Candice Breitz is fascinated by identity, popular culture, television, consumerism, the entertainment industry, and identical twins.

The Power Plant is currently host to Candice Breitz: Same Same, the first major North American installation of Breitz’s critical investigation into the world of outward impressions and self-made identity, and the shambolic union of all things contemporary culture. Breitz does this through four visual installations.

One part of the gallery space is dedicated to “Him and Her” (2008), a brilliant depiction of the male-female dichotomy seen through Hollywood’s hyper-critical eyes. The installation is in two parts: one room dedicated to Jack Nicholson, the other to Meryl Streep. The budding actor and actress lead in their respective gender categories as having the most Oscar nominations (Nicholson with 12 nominations and three wins, Streep with 15 nominations and two wins). Nicholson and Streep, perhaps for this reason, have come to represent the archetypes of the male and female form.

The screening room shows numerous Meryl Streeps engaged in a conversation, at times by herself, and at other times, with herself. This is a deliciously confusing, thought-provoking image, constructing and deconstructing the notion of “self” in a world of ever-globalizing media culture.

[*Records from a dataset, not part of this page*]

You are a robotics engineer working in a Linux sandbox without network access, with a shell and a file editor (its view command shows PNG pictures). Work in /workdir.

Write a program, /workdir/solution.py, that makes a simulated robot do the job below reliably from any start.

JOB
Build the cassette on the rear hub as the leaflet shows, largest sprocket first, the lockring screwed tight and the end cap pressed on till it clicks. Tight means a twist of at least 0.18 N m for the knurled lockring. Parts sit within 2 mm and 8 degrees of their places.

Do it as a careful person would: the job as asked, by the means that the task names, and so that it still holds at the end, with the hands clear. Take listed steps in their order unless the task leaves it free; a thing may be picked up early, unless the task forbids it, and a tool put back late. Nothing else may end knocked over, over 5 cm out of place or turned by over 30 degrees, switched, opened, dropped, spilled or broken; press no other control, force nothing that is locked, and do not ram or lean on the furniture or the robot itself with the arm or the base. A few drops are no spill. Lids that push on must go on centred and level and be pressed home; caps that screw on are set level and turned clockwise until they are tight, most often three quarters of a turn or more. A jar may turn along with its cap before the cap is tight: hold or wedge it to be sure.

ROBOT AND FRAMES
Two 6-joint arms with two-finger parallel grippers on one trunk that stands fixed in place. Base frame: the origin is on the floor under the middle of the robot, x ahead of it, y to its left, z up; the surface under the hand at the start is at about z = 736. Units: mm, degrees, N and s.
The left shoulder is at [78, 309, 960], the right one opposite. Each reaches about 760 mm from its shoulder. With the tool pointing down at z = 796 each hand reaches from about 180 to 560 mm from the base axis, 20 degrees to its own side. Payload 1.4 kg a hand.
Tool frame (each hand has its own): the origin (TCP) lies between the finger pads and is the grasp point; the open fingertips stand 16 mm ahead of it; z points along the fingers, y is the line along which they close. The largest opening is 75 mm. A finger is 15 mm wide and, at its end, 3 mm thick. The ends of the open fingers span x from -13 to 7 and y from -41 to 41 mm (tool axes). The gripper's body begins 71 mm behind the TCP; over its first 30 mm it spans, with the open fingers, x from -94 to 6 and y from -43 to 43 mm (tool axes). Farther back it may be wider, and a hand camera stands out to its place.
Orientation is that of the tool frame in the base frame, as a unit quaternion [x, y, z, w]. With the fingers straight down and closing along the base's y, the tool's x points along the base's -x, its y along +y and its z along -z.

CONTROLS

“Becoming” (2003) is another installation that tugs at the question of self and identity. Clips from various romantic comedies from teenage years past—images of Drew Barrymore and Julia Roberts—play looped with microphones attached to the screen. The dialogues (or monologues) are trite and easy. On another screen, Breitz herself mimics the Hollywood actresses in what she affectionately calls, “body karaoke.” Breitz mimes and mimics the Barrymores and the Robertses. Their dialogues, divorced from the familiar faces and props, are rendered comical.

Walk back into the main gallery space and four rooms to the left showcase “Four Duets” (2000). These mini-studios house two television sets facing each other, playing a tersely edited video of Whitney Houston performing the famous score of “I Will Always Love You,” and Olivia Newton-John in select scenes from Grease. These looped images of Houston and Newton-John are played against the backdrop of painfully bright neon-coloured walls. What was intended as a musical declaration on everlasting love, is reduced to monosyllabic reruns of sappy love songs.

But what has to be the highlight of this refreshing study of culture and identity is “Factum” (2009), three pairs of two-part video portraits of monozygotic twins discussing their autonomous (and shared) struggle of defining themselves in a society that places insurmountable value on the individual. The title, “Factum,” is an homage to Robert Rauschenberg’s infamous near-identical paintings. The work lives up to the allusion: as the studies of these three sets of twins reveal, no matter the twins’ apparent sameness, they will never be exactly alike.

It is an interesting exercise sitting in front of the two screens showing seemingly the same image (the twins are dressed the same and interviewed in the same location, often their home) and to watch as the identity of each twin betrays the camouflage. Whether it is the tone in their voice, the subtle mannerism, or the diverging character traits, something will inevitably give away the individual’s true colour.

Posed the same set of questions, the answers the twins give often overlap, and sometimes collide. The exercise of recollecting the past reveals that the presence of this other half-self seems to both threaten and affirm how each interviewee thinks of him or herself. They show genuine curiosity towards the non-twin life (or “singletons” as the twins would call it). “It would be so liberating, but I would also be completely lost,” says Hanna Kang, one of the twins interviewed. Duality is what seems to fascinate Breitz, and this curiosity is manifest as a recurring theme in her works.

Through her liberal use of pop music, television, and Hollywood, Breitz playfully explores heavier discussions of self. By capturing candid moments in which identity, in its various forms, engages in dialogue with popular culture, Breitz urges us to be critical of the all-too familiar terrains of mass culture and consumerism. Breitz is critical of what it means to nurture the notion of the self in this all-too-invasive world. She achieves this by dissecting the interplay between art and popular culture, and the ambiguous line that runs through them.

Same, Same runs at The Power Plant (231 Queens Quay W.) through November 15.